Extensive empirical validation against clusters and eclipsing binaries ensures accurate synthetic CMDs for population synthesis and astrophysical analysis.

PARSEC v1.2S Isochrones are a foundational grid of stellar evolution models that deliver internally consistent evolutionary tracks and isochrone tables for a wide range of metallicities, initial masses, alpha-element enhancements, and evolutionary phases. Developed as an extension of the PAdova and TRieste Stellar Evolution Code (PARSEC), v1.2S incorporates significant advances in low-mass stellar physics, opacities, and boundary conditions and is calibrated to reproduce observed stellar populations in the Milky Way and nearby galaxies.

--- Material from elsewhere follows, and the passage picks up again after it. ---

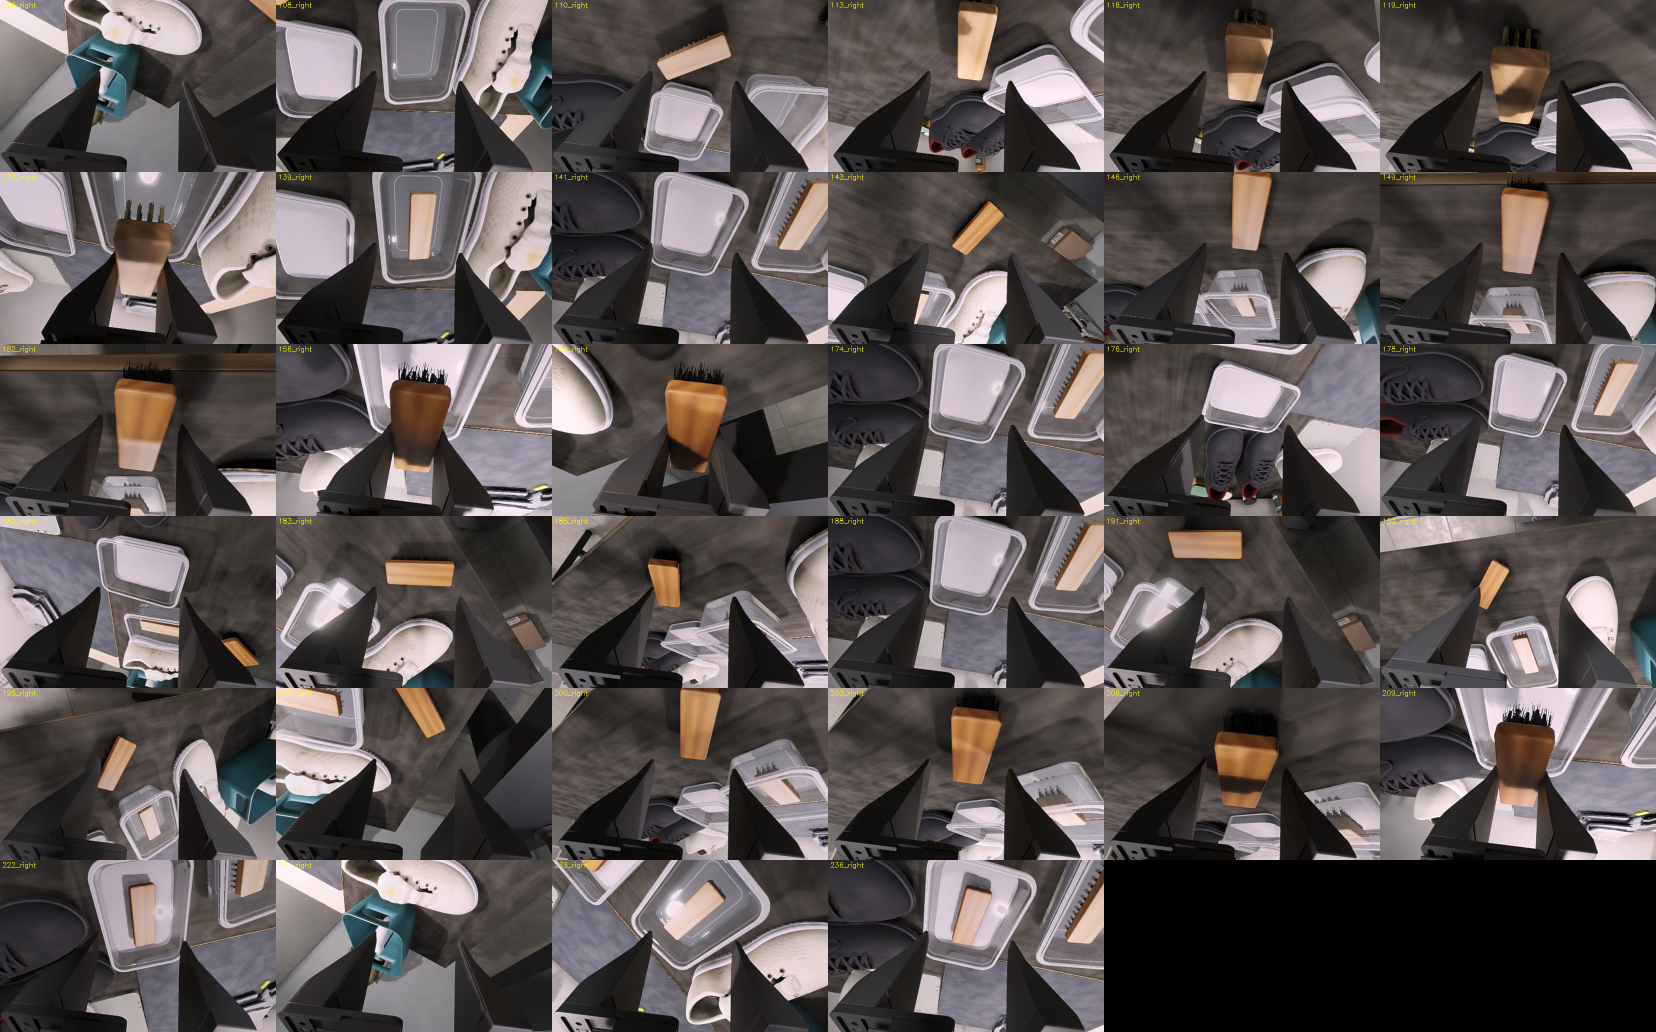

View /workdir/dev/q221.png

These isochrones underpin synthetic color–magnitude diagrams, population synthesis, and precise inference of astrophysical parameters in studies ranging from resolved open clusters to galaxy-wide archaeology (Fu, 2017, Bressan et al., 2012, Brandner et al., 2023, Burgo et al., 2021, Wang et al., 2024, Marigo et al., 2017).

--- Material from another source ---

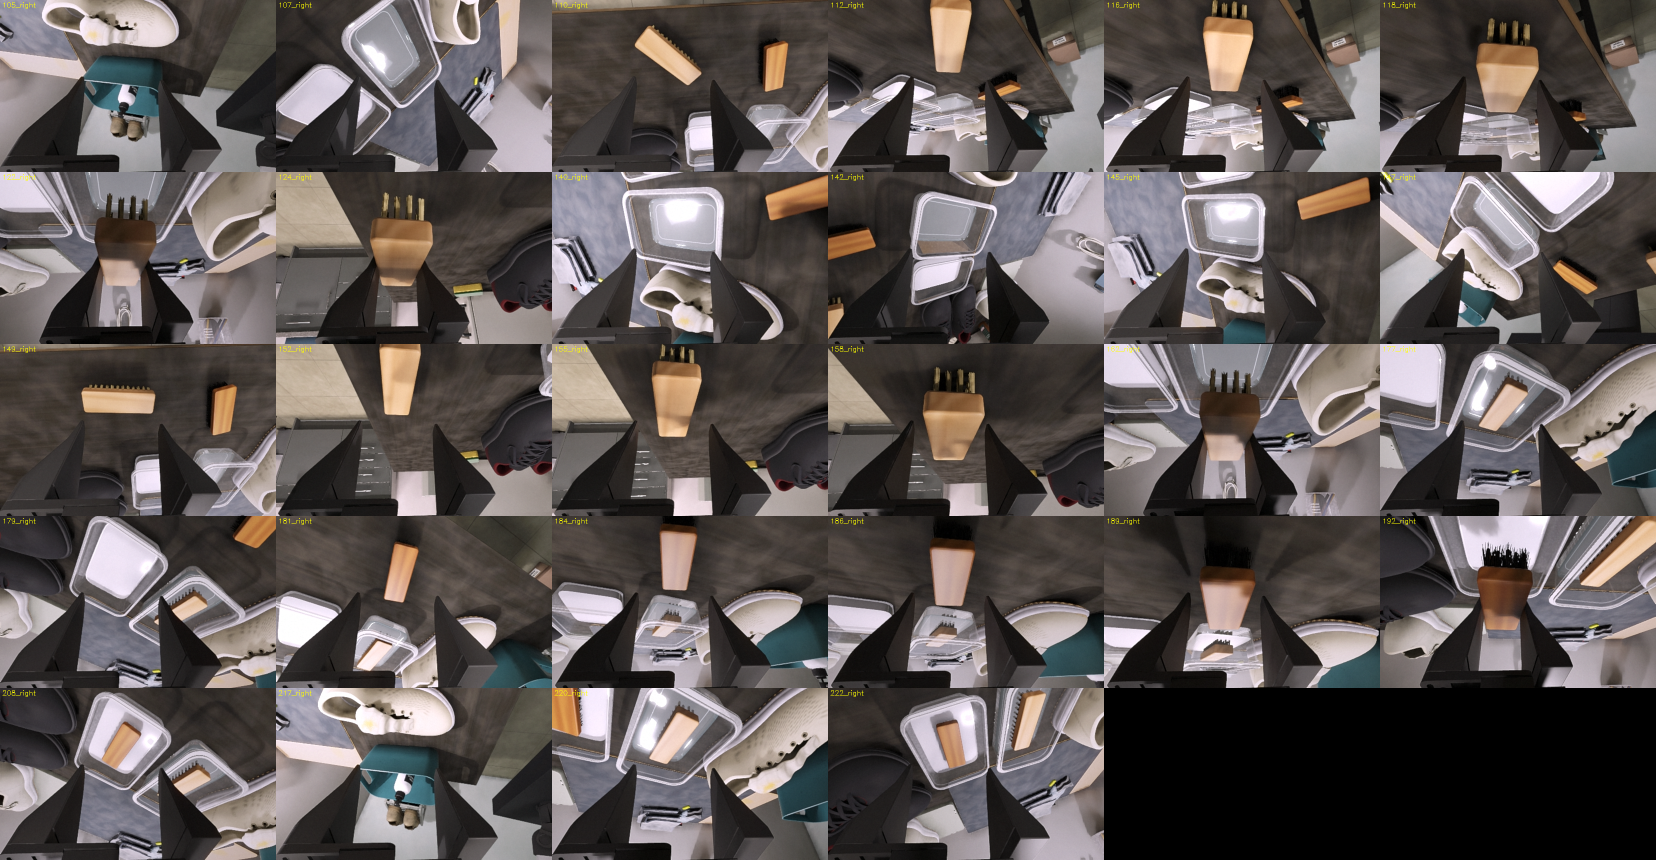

1. Input Physics, Mixtures, and Calibration

PARSEC v1.2S supersedes earlier Padova releases by introducing several advances in input microphysics:

Equation of State: FreeEOS (Irwin), covering full ionization states and extending to very low temperatures (down to $T_\mathrm{eff} \sim 2500$ K), enabling robust modeling of low-mass, cool dwarfs (Fu, 2017).
Opacities: High-temperature ( $\log T > 4$ ) opacities from OPAL (Iglesias & Rogers), low-temperature opacities from AESOPUS (Marigo & Aringer) or Ferguson et al., with on-the-fly table generation for arbitrary metallicity, He- and $\alpha$ -enhanced mixtures (Bressan et al., 2012).
Nuclear Reaction Network: JINA Reaclib rates cover pp-chains, CNO cycles, Ne–Na and Mg–Al cycles, $\alpha$ -captures, and light elements (Li, Be, B), enabling detailed pre-main sequence Li-depletion studies (Fu, 2017).
Convection and Overshooting: Mixing-length theory, calibrated to solar values ( $\alpha_\mathrm{MLT} = 1.74$ ), and diffusive overshooting treated with an exponentially decaying diffusion coefficient:

$d_{\rm ov} = f_{\rm ov} H_P \, ,\quad D_{\rm ov}(r) = D_0 \exp\left[-2\frac{(r - r_0)}{f_{\rm ov} H_P}\right]$

with $f_{\rm ov}$ mass-dependent (e.g., $\simeq 0.02$ for $1.1$– $1.7\,M_\odot$ ), smoothly vanishing for $M \lesssim 1.1\,M_\odot$ (Fu, 2017, Bressan et al., 2012).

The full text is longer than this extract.